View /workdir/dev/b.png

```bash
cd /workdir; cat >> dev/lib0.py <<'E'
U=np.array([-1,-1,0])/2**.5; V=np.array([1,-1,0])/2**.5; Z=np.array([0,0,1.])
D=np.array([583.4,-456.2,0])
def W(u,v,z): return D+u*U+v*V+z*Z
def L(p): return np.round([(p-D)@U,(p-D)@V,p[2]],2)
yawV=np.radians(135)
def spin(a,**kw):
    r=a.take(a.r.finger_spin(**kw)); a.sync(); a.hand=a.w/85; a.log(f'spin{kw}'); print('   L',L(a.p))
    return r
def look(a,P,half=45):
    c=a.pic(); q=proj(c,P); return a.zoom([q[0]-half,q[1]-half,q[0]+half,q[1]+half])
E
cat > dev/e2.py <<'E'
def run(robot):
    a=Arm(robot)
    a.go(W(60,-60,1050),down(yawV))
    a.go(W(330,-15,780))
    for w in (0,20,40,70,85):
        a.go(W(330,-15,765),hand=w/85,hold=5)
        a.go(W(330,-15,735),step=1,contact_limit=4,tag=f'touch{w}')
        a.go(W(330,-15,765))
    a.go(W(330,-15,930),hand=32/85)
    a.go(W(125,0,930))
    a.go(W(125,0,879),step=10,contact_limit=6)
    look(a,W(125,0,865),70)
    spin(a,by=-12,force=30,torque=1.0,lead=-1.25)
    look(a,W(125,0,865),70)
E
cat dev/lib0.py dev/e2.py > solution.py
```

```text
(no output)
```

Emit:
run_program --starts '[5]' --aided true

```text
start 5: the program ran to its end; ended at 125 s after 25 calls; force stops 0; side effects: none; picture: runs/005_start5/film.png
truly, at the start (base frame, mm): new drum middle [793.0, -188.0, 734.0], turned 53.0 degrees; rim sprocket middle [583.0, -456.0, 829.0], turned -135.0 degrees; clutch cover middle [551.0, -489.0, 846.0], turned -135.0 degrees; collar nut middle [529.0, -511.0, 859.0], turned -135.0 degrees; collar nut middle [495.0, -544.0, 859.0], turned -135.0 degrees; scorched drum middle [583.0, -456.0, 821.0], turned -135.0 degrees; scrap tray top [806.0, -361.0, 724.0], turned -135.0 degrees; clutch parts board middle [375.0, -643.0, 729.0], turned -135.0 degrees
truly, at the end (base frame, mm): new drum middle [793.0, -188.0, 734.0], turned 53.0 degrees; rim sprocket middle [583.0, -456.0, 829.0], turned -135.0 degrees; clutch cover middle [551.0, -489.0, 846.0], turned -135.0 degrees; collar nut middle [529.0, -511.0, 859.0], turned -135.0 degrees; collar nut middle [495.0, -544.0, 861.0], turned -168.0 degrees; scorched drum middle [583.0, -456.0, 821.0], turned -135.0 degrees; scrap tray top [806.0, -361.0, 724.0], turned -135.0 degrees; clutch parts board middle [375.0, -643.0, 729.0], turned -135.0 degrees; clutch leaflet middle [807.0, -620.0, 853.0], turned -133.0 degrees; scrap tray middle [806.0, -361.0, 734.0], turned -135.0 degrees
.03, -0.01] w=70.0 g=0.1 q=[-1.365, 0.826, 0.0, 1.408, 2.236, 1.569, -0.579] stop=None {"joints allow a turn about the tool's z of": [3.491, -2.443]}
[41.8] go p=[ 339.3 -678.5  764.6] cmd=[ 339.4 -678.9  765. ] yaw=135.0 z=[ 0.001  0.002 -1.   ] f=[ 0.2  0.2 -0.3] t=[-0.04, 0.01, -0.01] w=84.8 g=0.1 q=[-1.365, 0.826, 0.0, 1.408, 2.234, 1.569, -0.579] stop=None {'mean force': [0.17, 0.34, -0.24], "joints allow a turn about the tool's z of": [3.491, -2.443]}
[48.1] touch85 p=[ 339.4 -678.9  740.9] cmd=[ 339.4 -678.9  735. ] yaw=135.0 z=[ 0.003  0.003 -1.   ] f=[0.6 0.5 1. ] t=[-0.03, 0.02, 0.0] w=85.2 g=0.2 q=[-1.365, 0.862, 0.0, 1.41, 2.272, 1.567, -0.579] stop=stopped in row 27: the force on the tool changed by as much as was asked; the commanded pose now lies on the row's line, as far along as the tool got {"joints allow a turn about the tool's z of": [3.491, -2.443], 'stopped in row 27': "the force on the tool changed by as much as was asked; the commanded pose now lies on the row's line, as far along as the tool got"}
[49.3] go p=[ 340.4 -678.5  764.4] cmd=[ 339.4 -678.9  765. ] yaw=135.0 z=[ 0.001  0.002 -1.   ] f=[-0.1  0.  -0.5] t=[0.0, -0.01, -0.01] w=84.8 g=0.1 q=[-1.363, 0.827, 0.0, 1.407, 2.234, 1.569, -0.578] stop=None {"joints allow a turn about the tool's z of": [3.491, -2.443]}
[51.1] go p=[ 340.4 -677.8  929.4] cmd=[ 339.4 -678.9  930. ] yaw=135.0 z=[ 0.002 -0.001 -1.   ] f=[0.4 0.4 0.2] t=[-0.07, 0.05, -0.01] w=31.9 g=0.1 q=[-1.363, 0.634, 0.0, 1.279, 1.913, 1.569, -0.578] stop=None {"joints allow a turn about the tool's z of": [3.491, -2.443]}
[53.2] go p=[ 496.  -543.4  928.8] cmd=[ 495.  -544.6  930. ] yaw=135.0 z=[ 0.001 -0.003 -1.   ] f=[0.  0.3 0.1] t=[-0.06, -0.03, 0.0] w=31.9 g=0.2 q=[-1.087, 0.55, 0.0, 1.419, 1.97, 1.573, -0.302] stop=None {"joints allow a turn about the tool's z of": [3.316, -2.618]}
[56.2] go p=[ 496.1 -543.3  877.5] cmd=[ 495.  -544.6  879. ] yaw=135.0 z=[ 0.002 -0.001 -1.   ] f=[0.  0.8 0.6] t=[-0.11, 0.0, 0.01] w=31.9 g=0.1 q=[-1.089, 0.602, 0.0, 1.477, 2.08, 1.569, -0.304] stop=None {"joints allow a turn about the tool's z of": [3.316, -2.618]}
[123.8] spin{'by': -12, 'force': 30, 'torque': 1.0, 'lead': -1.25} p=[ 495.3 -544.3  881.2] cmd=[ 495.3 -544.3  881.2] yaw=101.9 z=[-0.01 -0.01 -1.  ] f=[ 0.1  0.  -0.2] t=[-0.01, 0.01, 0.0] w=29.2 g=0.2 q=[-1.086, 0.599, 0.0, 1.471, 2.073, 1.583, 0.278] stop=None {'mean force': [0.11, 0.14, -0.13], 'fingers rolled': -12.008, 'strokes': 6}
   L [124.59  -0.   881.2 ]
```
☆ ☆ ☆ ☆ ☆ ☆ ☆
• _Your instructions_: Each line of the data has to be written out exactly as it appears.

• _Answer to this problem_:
View /workdir/dev/b.png

```bash
cd /workdir; cat >> dev/lib0.py <<'E'
U=np.array([-1,-1,0])/2**.5; V=np.array([1,-1,0])/2**.5; Z=np.array([0,0,1.])
D=np.array([583.4,-456.2,0])
def W(u,v,z): return D+u*U+v*V+z*Z
def L(p): return np.round([(p-D)@U,(p-D)@V,p[2]],2)
yawV=np.radians(135)
def spin(a,**kw):
    r=a.take(a.r.finger_spin(**kw)); a.sync(); a.hand=a.w/85; a.log(f'spin{kw}'); print('   L',L(a.p))
    return r
def look(a,P,half=45):
    c=a.pic(); q=proj(c,P); return a.zoom([q[0]-half,q[1]-half,q[0]+half,q[1]+half])
E
cat > dev/e2.py <<'E'
def run(robot):
    a=Arm(robot)
    a.go(W(60,-60,1050),down(yawV))
    a.go(W(330,-15,780))
    for w in (0,20,40,70,85):
        a.go(W(330,-15,765),hand=w/85,hold=5)
        a.go(W(330,-15,735),step=1,contact_limit=4,tag=f'touch{w}')
        a.go(W(330,-15,765))
    a.go(W(330,-15,930),hand=32/85)
    a.go(W(125,0,930))
    a.go(W(125,0,879),step=10,contact_limit=6)
    look(a,W(125,0,865),70)
    spin(a,by=-12,force=30,torque=1.0,lead=-1.25)
    look(a,W(125,0,865),70)
E
cat dev/lib0.py dev/e2.py > solution.py
```

```text
(no output)
```

Emit:
run_program --starts '[5]' --aided true

```text
start 5: the program ran to its end; ended at 125 s after 25 calls; force stops 0; side effects: none; picture: runs/005_start5/film.png
truly, at the start (base frame, mm): new drum middle [793.0, -188.0, 734.0], turned 53.0 degrees; rim sprocket middle [583.0, -456.0, 829.0], turned -135.0 degrees; clutch cover middle [551.0, -489.0, 846.0], turned -135.0 degrees; collar nut middle [529.0, -511.0, 859.0], turned -135.0 degrees; collar nut middle [495.0, -544.0, 859.0], turned -135.0 degrees; scorched drum middle [583.0, -456.0, 821.0], turned -135.0 degrees; scrap tray top [806.0, -361.0, 724.0], turned -135.0 degrees; clutch parts board middle [375.0, -643.0, 729.0], turned -135.0 degrees
truly, at the end (base frame, mm): new drum middle [793.0, -188.0, 734.0], turned 53.0 degrees; rim sprocket middle [583.0, -456.0, 829.0], turned -135.0 degrees; clutch cover middle [551.0, -489.0, 846.0], turned -135.0 degrees; collar nut middle [529.0, -511.0, 859.0], turned -135.0 degrees; collar nut middle [495.0, -544.0, 861.0], turned -168.0 degrees; scorched drum middle [583.0, -456.0, 821.0], turned -135.0 degrees; scrap tray top [806.0, -361.0, 724.0], turned -135.0 degrees; clutch parts board middle [375.0, -643.0, 729.0], turned -135.0 degrees; clutch leaflet middle [807.0, -620.0, 853.0], turned -133.0 degrees; scrap tray middle [806.0, -361.0, 734.0], turned -135.0 degrees
.03, -0.01] w=70.0 g=0.1 q=[-1.365, 0.826, 0.0, 1.408, 2.236, 1.569, -0.579] stop=None {"joints allow a turn about the tool's z of": [3.491, -2.443]}
[41.8] go p=[ 339.3 -678.5  764.6] cmd=[ 339.4 -678.9  765. ] yaw=135.0 z=[ 0.001  0.002 -1.   ] f=[ 0.2  0.2 -0.3] t=[-0.04, 0.01, -0.01] w=84.8 g=0.1 q=[-1.365, 0.826, 0.0, 1.408, 2.234, 1.569, -0.579] stop=None {'mean force': [0.17, 0.34, -0.24], "joints allow a turn about the tool's z of": [3.491, -2.443]}
[48.1] touch85 p=[ 339.4 -678.9  740.9] cmd=[ 339.4 -678.9  735. ] yaw=135.0 z=[ 0.003  0.003 -1.   ] f=[0.6 0.5 1. ] t=[-0.03, 0.02, 0.0] w=85.2 g=0.2 q=[-1.365, 0.862, 0.0, 1.41, 2.272, 1.567, -0.579] stop=stopped in row 27: the force on the tool changed by as much as was asked; the commanded pose now lies on the row's line, as far along as the tool got {"joints allow a turn about the tool's z of": [3.491, -2.443], 'stopped in row 27': "the force on the tool changed by as much as was asked; the commanded pose now lies on the row's line, as far along as the tool got"}
[49.3] go p=[ 340.4 -678.5  764.4] cmd=[ 339.4 -678.9  765. ] yaw=135.0 z=[ 0.001  0.002 -1.   ] f=[-0.1  0.  -0.5] t=[0.0, -0.01, -0.01] w=84.8 g=0.1 q=[-1.363, 0.827, 0.0, 1.407, 2.234, 1.569, -0.578] stop=None {"joints allow a turn about the tool's z of": [3.491, -2.443]}
[51.1] go p=[ 340.4 -677.8  929.4] cmd=[ 339.4 -678.9  930. ] yaw=135.0 z=[ 0.002 -0.001 -1.   ] f=[0.4 0.4 0.2] t=[-0.07, 0.05, -0.01] w=31.9 g=0.1 q=[-1.363, 0.634, 0.0, 1.279, 1.913, 1.569, -0.578] stop=None {"joints allow a turn about the tool's z of": [3.491, -2.443]}
[53.2] go p=[ 496.  -543.4  928.8] cmd=[ 495.  -544.6  930. ] yaw=135.0 z=[ 0.001 -0.003 -1.   ] f=[0.  0.3 0.1] t=[-0.06, -0.03, 0.0] w=31.9 g=0.2 q=[-1.087, 0.55, 0.0, 1.419, 1.97, 1.573, -0.302] stop=None {"joints allow a turn about the tool's z of": [3.316, -2.618]}
[56.2] go p=[ 496.1 -543.3  877.5] cmd=[ 495.  -544.6  879. ] yaw=135.0 z=[ 0.002 -0.001 -1.   ] f=[0.  0.8 0.6] t=[-0.11, 0.0, 0.01] w=31.9 g=0.1 q=[-1.089, 0.602, 0.0, 1.477, 2.08, 1.569, -0.304] stop=None {"joints allow a turn about the tool's z of": [3.316, -2.618]}
[123.8] spin{'by': -12, 'force': 30, 'torque': 1.0, 'lead': -1.25} p=[ 495.3 -544.3  881.2] cmd=[ 495.3 -544.3  881.2] yaw=101.9 z=[-0.01 -0.01 -1.  ] f=[ 0.1  0.  -0.2] t=[-0.01, 0.01, 0.0] w=29.2 g=0.2 q=[-1.086, 0.599, 0.0, 1.471, 2.073, 1.583, 0.278] stop=None {'mean force': [0.11, 0.14, -0.13], 'fingers rolled': -12.008, 'strokes': 6}
   L [124.59  -0.   881.2 ]
```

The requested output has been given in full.